Dea hanya bisa terdiam mendengar ucapan Niko, terlihat penyesalan di wajahnya, lemas, dan semakin bersedih.

"Udah - udah Nik, lu mah kebiasaan, anak orang di bikin nangis mulu" ucap ku seraya menjauhkan Niko dari Dea. Seakan mengerti maksudku, Niko pun sedikit menjauh dan berpaling.

Niko memang memiliki hobi yang menurut ku sedikit aneh, yaitu selalu mengomentari sesuatu ynag menurutnya salah, dan dia juga hobi menyindir orang dengan sindiran pedas nya, tak jarang yang menangis akibat sindirannya tersebut.

"Yaudah, sekarang lu lanjutin gih jalan - jalannya, fikirinnya nanti aja di rumah"ucap ku tersenyum seraya menepun pundakknya memberi isyaratnya untuk segera pergi, agar Niko tidak mengoceh lagi.

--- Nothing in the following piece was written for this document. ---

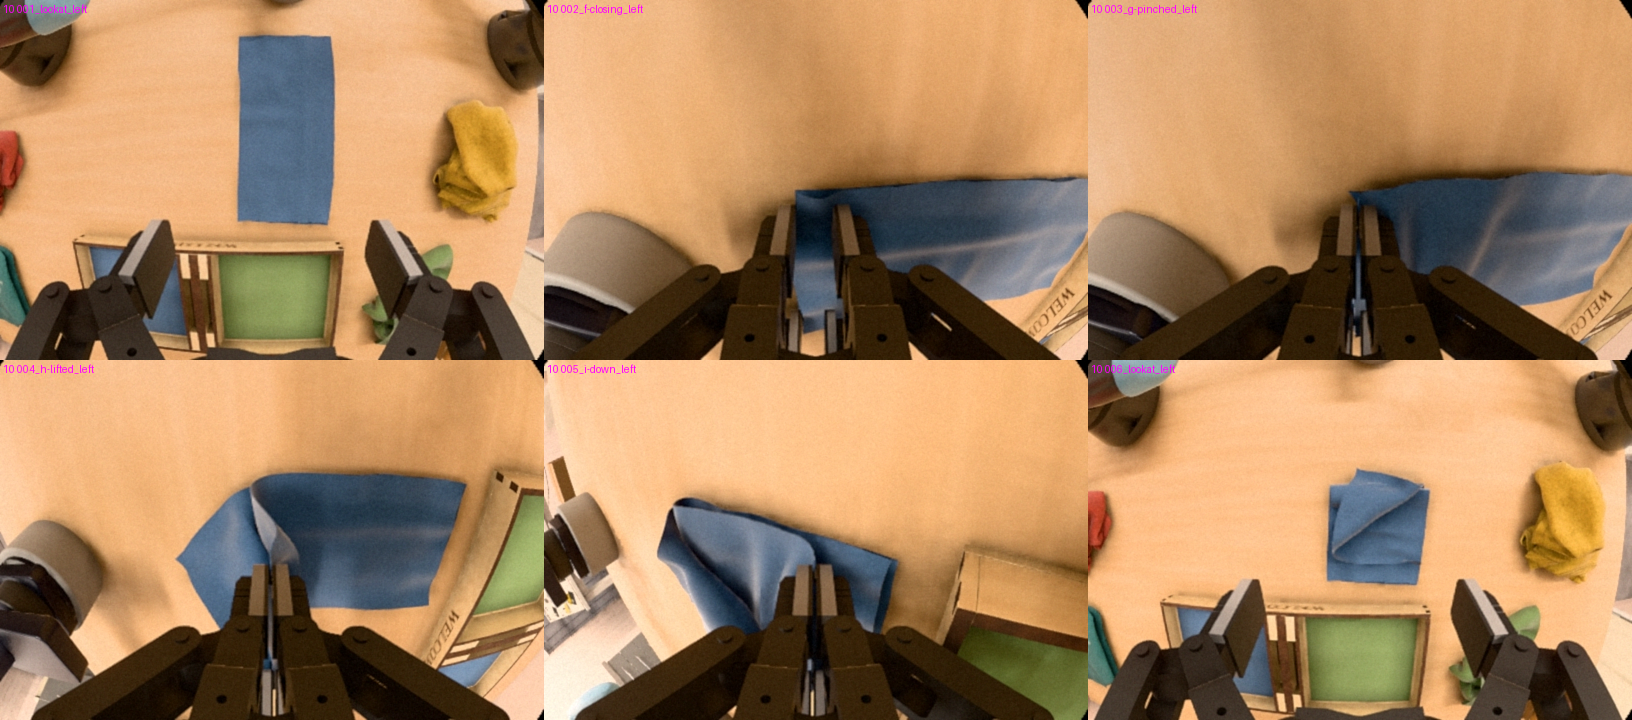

   Dengan mata yang sembab dan masih terurai air mata, Dea pun melangkah pergi meninggalkan kami untuk melanjutkan liburannya yang sempat tertunda karena kami, begitupun juga aku, Randy, dan Niko. Kami bertiga melanjutkan perjalanan mengelilingi rumah - rumah adat yang ada di taman mini ini.

******

Tak terasa hari semakin sore, sudah pukul 03.00 siang, setelah kami asik mengelilingi dan melihat-lihat rumah adat dari berbagai daerah, sudah tiga jam kami berada disini, karena merasa sangat lelah kami memutuskan untuk bertistirahat sebentar dibeberapa bangku-bangku yang disediakan.

Aku melihat Randy asik melihat-lihat hasil potretnya, aku hanya mengutak-atik hpku dan Niko hanya diam ssaja tanpa melakukan hal apapun. Kami sibuk dengan pikiran-pikiran masing-masing.

“Eum.. sebenarnya udah lama banget gua gak liburan kayak gini, bareng sahabat lagi. Thank’s idenya San” ujar Randy menepuk bahuku.

“Heum.. gue gini supaya Rainni tuh bisa saling mengenal, gue mau persahabatan kita tuh gak sia-sia, jujur gue udah mulai nyaman nih sama kalian, gue harap kalian juga udah ngerasa apa yang gue rasa.” Ujarku merangkul pundak Niko dan Randy.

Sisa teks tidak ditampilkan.